The Basics
The common cold (“Ganmao”感冒) is an infection of the head and upper lungs. It is caused by one of a couple hundred viruses—and it is very, very common worldwide. Adults get 2-4 infections a year; children get 6-8 a year, and daycare children get about 10!
Why So Common?
It is extremely infectious, carried in the air in water droplets and also lasting on surfaces for a while. Plus, persons can transmit the virus even before they start having symptoms. This helps explain why a cold usually goes from person to person in a family – and sometimes starts all over again, especially with infants and toddlers.
Symptoms
The most common symptoms are known to all: usually you first feel fatigue, sore throat, and low fever. Later, you develop a runny nose, headache, and cough. Sometimes a cold can become a more serious pneumonia, sinusitis, or bronchitis. But usually the symptoms are very mild and resolve within a week. The cough, however, could linger for much longer as your airways are still irritated.
It’s important to realize the difference between a cold and the flu. The flu, caused by different viruses, usually is much more dramatic and rapid, with especially high fever, muscle aches and headaches. It’s important sometimes to know, because the flu does have a vaccine and an antiviral for it. Your doctor can help decide – but it’s also important to realize that the flu, just like the common cold, usually isn’t serious and can be dealt with at home without a doctor visit or antibiotics. Note: this advice is for the annual flu, not the epidemic flu such as the current H1N1 swine flu.
Prevention
A drug company would make a fortune creating a vaccine, but unfortunately there are too many different viruses to contend with. So, prevention is key! Unfortunately, as I just mentioned, healthy people can be infectious even before having symptoms, so there’s only so much we can do. But there are some basics:
- Wash your hands! This is crucial; hand washing definitely kills or washes off the virus and decreases infections. Soap and water are good, but those alcohol-based gels that evaporate are even better, and very convenient to carry along.
- Get enough sleep. This has actually been proven in a recent fascinating experiment, where those who slept 6-7 hours were 300% more likely to get the common cold than those who got 8 hours. It was a very cool study; the researchers dropped the live virus directly into people’s noses and monitored their infection rate.
- Stay fit and eat well. Again, this may seem obvious but many people still don’t eat well or exercise enough – and your immune system definitely gets a boost from exercise and healthy foods (leafy greens, fruits, grains, minimal processing, etc).

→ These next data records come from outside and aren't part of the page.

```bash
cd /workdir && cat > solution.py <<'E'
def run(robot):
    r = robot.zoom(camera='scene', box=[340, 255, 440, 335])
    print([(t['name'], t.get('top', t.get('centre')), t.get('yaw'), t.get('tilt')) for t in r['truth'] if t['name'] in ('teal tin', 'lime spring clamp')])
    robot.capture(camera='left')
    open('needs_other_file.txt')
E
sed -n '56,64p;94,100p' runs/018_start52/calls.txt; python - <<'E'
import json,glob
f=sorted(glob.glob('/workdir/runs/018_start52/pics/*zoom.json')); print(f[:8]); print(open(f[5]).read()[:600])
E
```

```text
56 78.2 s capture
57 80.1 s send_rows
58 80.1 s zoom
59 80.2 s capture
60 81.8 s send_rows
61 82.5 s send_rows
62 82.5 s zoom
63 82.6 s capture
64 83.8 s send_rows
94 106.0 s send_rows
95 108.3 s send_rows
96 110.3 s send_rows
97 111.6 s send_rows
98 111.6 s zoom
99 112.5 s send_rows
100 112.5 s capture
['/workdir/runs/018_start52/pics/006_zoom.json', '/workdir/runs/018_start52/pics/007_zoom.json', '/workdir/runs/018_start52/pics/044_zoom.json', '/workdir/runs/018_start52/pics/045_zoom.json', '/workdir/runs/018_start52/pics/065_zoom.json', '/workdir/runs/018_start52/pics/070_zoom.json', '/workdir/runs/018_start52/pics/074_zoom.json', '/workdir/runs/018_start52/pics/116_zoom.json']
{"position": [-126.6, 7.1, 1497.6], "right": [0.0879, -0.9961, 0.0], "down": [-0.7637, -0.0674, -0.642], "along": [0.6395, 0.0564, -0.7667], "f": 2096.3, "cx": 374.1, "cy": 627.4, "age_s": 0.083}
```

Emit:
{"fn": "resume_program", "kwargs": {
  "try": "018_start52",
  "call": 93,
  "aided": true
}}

- During the super-dry Beijing winters, humidifiers greatly help keep your lungs and throat moist enough, to prevent infections and also cut down on that all-too-common Beijing cough. By the way, the Yadu brand of humidifiers are decent and available everywhere — I prefer their high-end ultrasonic models.
Self Treatment
As a doctor, I always find it very humbling that the most common illness worldwide has the least effective medicines! There is no vaccine; no good antiviral pill; and many symptom relief medicines work mildly at best or dangerously at work. Fortunately, the disease itself is almost never severe. And there are a host of cheap OTC (over the counter) medicines you can find in any pharmacy, including most Chinese ones. The bottom line: the common cold is a mild illness, so take minimal amounts of medicine only as needed for comfort; eat well and sleep well, and you’ll be fine in a couple days.
- Congestion: Most people just want the constant runny nose to go away. Fortunately, a few medicines help well. The best medicine, by far, to stop a runny nose for up to 6 hours, is the readily available pill pseudoephedrine (“sudafed”, 伪麻黄碱). If you have multiple cold symptoms, my favorite are the combination pills like Contact Cold, Bufferin Cold日夜百服咛 or Tylenol Cold 泰诺感冒片. All of these include pseudoephedrine, so don’t double dose! Also, a couple nasal sprays work well: nasal saline sprays are natural and especially safe for children, or you can use the stronger medicine Oxymetazoline (“Afrin” 羟甲唑啉), which helps for up to 10 hours.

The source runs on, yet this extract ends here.